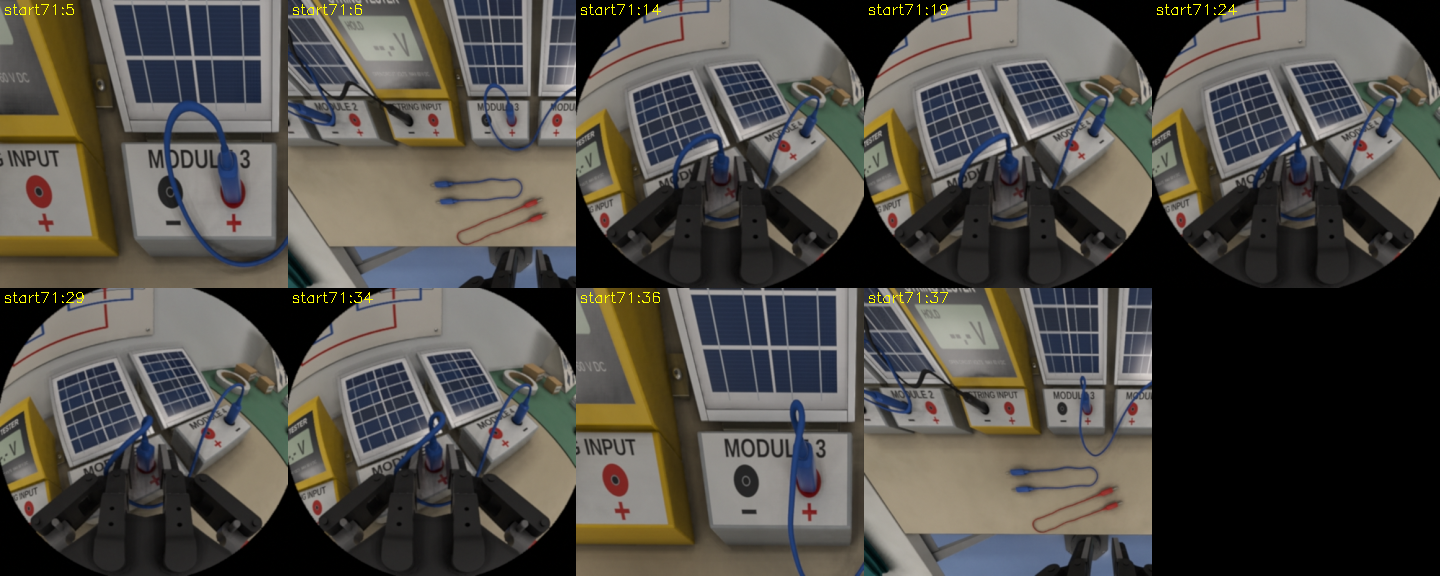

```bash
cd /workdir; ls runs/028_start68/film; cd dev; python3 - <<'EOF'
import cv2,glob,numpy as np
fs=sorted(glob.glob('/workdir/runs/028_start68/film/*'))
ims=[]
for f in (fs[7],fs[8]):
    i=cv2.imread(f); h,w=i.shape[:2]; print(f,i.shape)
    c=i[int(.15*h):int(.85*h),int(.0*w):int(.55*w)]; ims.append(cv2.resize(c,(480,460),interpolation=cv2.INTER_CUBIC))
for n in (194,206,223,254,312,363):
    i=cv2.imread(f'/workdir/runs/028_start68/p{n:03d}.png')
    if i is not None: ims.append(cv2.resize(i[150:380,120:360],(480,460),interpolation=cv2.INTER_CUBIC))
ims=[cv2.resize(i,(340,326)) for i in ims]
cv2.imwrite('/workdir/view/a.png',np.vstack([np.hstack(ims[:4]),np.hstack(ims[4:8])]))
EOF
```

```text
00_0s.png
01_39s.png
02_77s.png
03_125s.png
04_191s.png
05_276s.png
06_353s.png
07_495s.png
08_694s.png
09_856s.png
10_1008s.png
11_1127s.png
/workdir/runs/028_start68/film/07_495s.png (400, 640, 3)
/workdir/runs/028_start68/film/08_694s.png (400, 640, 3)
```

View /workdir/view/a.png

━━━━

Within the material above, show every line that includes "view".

cv2.imwrite('/workdir/view/a.png',np.vstack([np.hstack(ims[:4]),np.hstack(ims[4:8])]))
View /workdir/view/a.png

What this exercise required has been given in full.